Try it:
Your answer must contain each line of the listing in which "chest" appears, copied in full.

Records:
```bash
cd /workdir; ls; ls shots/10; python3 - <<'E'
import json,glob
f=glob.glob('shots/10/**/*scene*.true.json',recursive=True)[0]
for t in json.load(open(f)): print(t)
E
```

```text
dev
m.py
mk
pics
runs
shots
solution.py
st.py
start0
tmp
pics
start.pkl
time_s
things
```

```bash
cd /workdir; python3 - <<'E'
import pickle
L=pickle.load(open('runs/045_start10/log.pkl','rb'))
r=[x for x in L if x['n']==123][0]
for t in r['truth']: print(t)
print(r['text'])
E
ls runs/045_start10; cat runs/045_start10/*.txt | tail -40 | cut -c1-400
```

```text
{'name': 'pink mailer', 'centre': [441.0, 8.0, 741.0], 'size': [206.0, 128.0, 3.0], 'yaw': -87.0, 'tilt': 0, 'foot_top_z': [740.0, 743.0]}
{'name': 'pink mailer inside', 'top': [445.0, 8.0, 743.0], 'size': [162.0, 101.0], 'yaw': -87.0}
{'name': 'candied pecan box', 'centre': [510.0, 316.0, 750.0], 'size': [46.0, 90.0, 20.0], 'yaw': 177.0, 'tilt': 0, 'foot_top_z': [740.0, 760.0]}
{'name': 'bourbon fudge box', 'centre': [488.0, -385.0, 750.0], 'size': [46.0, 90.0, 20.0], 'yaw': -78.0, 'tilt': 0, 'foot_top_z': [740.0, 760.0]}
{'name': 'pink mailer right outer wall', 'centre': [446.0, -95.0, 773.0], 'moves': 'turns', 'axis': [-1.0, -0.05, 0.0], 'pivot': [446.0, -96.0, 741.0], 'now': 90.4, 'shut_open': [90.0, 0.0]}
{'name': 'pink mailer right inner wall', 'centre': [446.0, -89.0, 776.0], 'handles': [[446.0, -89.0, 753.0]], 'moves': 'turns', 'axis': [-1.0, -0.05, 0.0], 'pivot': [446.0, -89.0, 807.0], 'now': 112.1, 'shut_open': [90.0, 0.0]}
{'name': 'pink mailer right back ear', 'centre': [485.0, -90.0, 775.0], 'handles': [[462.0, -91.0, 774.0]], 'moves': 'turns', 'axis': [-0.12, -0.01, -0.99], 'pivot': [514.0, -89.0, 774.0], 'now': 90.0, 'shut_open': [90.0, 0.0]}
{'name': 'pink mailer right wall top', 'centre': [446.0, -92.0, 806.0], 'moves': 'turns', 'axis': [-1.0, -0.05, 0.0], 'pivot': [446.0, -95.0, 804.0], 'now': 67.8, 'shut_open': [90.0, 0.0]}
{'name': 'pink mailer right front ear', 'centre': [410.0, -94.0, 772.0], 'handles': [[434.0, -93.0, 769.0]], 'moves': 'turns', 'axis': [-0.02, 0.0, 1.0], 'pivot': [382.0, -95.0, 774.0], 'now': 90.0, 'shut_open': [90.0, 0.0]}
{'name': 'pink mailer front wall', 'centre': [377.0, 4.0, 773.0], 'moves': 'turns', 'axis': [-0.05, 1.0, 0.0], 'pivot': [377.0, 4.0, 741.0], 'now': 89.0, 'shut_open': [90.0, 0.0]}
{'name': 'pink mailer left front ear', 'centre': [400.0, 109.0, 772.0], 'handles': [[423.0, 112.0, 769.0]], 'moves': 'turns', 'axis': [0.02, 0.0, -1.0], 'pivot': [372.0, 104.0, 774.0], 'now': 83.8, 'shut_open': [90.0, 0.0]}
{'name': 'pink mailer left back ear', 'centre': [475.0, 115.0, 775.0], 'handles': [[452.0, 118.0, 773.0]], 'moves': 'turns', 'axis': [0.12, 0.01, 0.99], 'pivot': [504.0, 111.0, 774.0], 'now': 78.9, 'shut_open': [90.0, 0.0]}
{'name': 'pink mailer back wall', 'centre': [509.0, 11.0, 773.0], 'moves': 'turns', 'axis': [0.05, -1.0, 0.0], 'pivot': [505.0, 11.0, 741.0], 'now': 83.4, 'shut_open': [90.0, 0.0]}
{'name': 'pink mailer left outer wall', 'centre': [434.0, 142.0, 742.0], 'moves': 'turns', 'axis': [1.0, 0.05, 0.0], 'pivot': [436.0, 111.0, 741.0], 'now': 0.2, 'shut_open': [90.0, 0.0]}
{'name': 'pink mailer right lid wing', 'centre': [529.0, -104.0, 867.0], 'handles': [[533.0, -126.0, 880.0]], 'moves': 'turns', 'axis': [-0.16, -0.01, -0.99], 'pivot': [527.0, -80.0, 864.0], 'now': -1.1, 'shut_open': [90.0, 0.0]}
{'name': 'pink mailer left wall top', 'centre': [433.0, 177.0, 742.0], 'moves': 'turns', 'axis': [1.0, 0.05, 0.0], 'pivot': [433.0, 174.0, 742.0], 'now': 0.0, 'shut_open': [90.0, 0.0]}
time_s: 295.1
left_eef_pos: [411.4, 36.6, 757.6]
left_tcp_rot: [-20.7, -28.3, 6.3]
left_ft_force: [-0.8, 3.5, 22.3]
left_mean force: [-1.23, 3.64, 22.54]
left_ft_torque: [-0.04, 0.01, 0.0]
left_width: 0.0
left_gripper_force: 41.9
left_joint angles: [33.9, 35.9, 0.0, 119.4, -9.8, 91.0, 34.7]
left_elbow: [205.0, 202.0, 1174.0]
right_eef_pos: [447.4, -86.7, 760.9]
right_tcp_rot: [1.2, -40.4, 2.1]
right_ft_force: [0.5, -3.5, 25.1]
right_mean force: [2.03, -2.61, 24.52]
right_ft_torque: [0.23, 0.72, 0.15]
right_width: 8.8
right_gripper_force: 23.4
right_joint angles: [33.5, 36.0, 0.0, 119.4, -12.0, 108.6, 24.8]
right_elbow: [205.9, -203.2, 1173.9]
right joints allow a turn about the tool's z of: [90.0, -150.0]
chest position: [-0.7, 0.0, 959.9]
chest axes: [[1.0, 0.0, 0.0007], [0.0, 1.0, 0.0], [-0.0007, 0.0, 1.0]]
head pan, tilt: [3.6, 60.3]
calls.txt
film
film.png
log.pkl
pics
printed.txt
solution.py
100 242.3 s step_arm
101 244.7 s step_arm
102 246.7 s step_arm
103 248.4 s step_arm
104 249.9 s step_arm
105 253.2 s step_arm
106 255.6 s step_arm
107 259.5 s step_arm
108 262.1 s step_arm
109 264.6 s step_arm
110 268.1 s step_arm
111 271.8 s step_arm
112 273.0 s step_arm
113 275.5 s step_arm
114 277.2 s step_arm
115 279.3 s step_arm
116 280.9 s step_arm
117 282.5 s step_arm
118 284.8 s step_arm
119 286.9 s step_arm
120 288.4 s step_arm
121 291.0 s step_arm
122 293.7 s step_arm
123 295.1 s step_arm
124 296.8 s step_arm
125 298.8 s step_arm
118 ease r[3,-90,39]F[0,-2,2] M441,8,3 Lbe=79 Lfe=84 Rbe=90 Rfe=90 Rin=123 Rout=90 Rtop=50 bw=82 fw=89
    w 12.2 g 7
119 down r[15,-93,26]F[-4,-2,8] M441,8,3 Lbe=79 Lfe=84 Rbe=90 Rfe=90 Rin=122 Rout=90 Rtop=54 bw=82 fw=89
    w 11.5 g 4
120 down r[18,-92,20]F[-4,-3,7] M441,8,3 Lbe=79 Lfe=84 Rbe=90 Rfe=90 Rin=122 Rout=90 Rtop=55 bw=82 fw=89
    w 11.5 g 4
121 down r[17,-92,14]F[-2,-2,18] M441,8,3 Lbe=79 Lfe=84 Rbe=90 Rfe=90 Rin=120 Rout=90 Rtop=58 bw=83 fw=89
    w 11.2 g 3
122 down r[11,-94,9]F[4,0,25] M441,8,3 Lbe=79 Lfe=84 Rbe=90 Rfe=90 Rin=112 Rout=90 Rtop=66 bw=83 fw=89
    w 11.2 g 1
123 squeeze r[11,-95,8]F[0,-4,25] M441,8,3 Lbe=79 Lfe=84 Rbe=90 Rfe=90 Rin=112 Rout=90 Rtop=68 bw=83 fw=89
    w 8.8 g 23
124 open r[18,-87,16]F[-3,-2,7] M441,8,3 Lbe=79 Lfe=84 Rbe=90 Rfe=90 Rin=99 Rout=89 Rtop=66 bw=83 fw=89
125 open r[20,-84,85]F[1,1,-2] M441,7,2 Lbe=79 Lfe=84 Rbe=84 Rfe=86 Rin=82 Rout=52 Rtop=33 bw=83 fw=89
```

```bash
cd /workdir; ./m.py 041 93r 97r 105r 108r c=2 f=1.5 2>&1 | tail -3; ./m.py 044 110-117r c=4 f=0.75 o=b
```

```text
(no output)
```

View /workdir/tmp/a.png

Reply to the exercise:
chest position: [-0.7, 0.0, 959.9]
chest axes: [[1.0, 0.0, 0.0007], [0.0, 1.0, 0.0], [-0.0007, 0.0, 1.0]]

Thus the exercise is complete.